Forte Retired

October 31, 2009

Over the next few years we find that we will be forced to retire certain words entirely from the English language or, at a minimum, require that persons using them be specially licensed. The first to be retired entirely, at least from spoken English, is forte, when used to mean “strength.”

forte

"No Doubt About It Vince, the End Around Is Ferguson's Forte "

We have searched spoken media carefully and can find no instance whatsoever wherein the word ever has been pronounced correctly. As apparently only lexicographers know, when used to describe strength it is pronounced fort, exactly like the strong, fortified place so often occupied by John Wayne and Randolph Scott in the westerns of yesteryear. When describing strength forte is never pronounced for-tay.

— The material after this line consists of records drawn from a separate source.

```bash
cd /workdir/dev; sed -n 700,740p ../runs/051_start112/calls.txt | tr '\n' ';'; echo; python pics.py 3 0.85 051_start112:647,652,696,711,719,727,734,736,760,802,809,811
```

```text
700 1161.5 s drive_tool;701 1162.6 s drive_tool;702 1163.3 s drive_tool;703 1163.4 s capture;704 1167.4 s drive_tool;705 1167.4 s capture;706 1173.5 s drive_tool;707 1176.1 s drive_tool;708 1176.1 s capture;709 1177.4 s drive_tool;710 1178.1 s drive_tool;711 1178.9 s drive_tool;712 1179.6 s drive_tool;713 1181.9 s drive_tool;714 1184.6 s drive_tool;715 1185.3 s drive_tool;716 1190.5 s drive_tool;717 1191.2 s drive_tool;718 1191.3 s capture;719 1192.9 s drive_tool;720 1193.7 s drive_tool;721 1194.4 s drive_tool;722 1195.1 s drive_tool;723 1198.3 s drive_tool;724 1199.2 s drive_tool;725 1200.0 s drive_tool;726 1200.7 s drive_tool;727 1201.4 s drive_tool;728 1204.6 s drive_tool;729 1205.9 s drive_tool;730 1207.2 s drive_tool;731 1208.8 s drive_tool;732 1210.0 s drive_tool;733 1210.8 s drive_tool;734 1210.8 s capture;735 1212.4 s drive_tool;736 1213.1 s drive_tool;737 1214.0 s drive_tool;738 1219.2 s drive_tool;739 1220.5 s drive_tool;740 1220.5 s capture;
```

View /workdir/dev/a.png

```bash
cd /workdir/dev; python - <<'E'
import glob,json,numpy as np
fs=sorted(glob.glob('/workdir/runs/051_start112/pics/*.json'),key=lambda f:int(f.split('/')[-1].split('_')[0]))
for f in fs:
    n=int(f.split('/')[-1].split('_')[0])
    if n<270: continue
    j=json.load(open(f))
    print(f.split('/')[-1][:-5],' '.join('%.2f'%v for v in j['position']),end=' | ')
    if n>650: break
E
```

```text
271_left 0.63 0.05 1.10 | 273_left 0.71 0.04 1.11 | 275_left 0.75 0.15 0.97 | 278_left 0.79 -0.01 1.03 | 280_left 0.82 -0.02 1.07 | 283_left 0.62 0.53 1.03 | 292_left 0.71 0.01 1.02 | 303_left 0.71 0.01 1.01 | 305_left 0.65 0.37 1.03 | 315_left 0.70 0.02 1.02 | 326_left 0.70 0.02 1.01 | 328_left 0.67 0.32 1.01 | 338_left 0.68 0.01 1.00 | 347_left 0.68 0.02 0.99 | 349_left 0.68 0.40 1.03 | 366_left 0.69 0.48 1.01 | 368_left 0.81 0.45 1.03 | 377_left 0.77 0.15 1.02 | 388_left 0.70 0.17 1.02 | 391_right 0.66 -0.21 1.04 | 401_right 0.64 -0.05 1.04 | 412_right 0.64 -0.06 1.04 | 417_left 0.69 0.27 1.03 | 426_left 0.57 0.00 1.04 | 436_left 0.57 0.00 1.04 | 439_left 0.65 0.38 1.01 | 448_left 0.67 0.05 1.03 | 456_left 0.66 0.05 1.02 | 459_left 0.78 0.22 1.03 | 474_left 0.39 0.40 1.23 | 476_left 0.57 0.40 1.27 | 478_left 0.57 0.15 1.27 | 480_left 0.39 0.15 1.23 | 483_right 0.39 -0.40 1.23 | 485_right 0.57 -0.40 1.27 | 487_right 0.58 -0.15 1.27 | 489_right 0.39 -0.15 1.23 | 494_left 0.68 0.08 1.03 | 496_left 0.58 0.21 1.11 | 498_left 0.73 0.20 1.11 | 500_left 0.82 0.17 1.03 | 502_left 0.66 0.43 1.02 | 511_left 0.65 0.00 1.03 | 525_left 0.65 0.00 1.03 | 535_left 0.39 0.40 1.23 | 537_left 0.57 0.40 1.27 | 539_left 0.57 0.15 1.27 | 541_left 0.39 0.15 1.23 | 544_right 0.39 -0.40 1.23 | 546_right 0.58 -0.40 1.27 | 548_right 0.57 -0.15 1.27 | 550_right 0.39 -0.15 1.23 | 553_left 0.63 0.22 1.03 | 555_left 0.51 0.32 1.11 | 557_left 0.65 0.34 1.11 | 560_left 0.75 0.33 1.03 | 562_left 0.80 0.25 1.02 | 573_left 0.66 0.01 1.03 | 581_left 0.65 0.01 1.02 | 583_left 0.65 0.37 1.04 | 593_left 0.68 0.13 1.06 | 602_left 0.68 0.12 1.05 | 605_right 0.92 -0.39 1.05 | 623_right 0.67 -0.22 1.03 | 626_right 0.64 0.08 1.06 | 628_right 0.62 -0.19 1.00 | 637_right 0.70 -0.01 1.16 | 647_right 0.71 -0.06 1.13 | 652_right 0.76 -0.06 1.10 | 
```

It is entirely proper, when describing a person’s strength to say, “His forte (pronounced fort) is hitting the long ball,” or “During a difficult trial, her forte (pronounced fort) is a convincing closing argument.” But, alas, the poor word is overwhelmed by mispronunciation. Say it correctly at a party and even your educated friends will slowly edge their way towards the cheese board.

forte

"I Said Forte! I Want The Tympani to Rattle Their Teeth!!"

As a spoken word we will continue to allow the use of forte by musicians. Here, the word indeed is correctly pronounced for-tay, (or, by a few, for-tay. It means loud.

Yes, indeed, you’ll get some strange looks even from your more educated friends but it is perfectly acceptable to say his forte as a musician seems to come in the forte passages.

But the smart thing is to never, ever use the word in polite company.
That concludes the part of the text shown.